Wednesday – As always WWW Wednesday is a weekly opportunity to share what I’ve just read, what I’m currently reading and what I plan to read next… and to take a peek at what others are reading. 

Saturday – I published my review of My Name is Emilia del Valle by Isabel Allende, translated by Frances Riddle.


Cairo Gambit by S. W. Perry (Corvus via NetGalley)

Cairo, 1938. Archie Nevenden is many things: amateur archaeologist; theatre impresario; absent father; potential defector. And now, he’s a missing person.

His daughter, Prim, hasn’t seen him for nearly fifteen years. But she’s never given up on him, and now she’s on her way to Cairo to assist in the search.

Harry Taverner claims to work for the British Council, but Prim knows there’s more to it. He clearly has a theory about what happened to Archie, one she’s not going to like.

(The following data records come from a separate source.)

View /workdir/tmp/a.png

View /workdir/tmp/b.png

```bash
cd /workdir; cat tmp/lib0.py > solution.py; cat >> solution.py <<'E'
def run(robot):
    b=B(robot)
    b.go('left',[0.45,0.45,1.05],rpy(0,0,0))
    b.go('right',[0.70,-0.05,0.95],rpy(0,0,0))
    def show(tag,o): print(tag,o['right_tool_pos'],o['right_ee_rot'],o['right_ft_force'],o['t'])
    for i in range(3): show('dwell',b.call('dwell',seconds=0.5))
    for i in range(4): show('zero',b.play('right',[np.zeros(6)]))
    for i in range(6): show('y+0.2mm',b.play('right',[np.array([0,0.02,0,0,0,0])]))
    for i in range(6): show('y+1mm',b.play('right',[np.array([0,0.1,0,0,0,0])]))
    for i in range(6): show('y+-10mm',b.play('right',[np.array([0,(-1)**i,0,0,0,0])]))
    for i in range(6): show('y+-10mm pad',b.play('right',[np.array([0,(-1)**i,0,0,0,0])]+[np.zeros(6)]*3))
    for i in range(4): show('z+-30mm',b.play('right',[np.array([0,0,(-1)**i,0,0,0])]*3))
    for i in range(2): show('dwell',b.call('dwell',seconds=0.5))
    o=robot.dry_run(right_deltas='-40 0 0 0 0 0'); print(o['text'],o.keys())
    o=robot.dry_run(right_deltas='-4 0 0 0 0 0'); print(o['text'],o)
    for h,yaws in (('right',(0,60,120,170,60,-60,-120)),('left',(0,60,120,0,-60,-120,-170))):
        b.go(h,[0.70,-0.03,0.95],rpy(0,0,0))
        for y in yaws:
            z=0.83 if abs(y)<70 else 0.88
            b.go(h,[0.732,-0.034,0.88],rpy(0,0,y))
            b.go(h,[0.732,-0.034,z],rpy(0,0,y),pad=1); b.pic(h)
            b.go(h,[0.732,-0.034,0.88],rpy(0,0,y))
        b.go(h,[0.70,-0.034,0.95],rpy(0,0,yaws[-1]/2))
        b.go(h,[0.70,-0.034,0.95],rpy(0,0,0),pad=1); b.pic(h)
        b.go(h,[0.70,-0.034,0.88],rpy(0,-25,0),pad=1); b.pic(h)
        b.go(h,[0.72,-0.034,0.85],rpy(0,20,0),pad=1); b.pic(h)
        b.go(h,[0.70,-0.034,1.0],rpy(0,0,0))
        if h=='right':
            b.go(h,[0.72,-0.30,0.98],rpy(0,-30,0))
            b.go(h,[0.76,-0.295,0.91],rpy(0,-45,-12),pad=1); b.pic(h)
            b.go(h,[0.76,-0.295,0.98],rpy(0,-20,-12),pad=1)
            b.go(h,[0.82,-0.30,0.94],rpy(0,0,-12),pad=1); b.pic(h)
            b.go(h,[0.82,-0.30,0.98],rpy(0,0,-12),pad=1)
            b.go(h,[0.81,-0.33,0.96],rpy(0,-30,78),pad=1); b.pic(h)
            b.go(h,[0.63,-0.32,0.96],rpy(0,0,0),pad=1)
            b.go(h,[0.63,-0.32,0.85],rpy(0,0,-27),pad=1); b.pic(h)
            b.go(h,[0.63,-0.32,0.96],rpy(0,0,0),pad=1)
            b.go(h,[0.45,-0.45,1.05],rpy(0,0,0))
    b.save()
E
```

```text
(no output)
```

As Prim and Harry uncover the layers of Archie’s existence in Cairo, they find themselves drawn in to more than one conspiracy. And soon they’ll discover that Archie may not be the only one in danger…

The Best of Intentions by Caroline Scott (Simon & Schuster via NetGalley)

1932: When gardener Robert Bardsley arrives at Anderby Hall, an Elizabethan manor house in the Gloucestershire countryside, it is home to ‘Greenfields’, a community of artists and idealists.

Robert has been employed to revive Anderby’s famous roses and restore the topiary garden, but he also soon befriends the other residents: from colourful neighbour Trudie, who makes a formidable cocktail and keeps her late-fiancé’s ashes on the mantelpiece, to composer Daniel, recovering from the horrors of the Great War. The only person he can’t win over is Anderby’s schoolteacher, Faye, who finds him . . . perfectly vexing.

But just as Robert starts to feel at home, the residents discover that the old orchard has been sold to a property developer who has plans for an estate of Tudorbethan bungalows. Can they find a way to keep their creative community alive or will the new housing development put an end to the spirit of Greenfields?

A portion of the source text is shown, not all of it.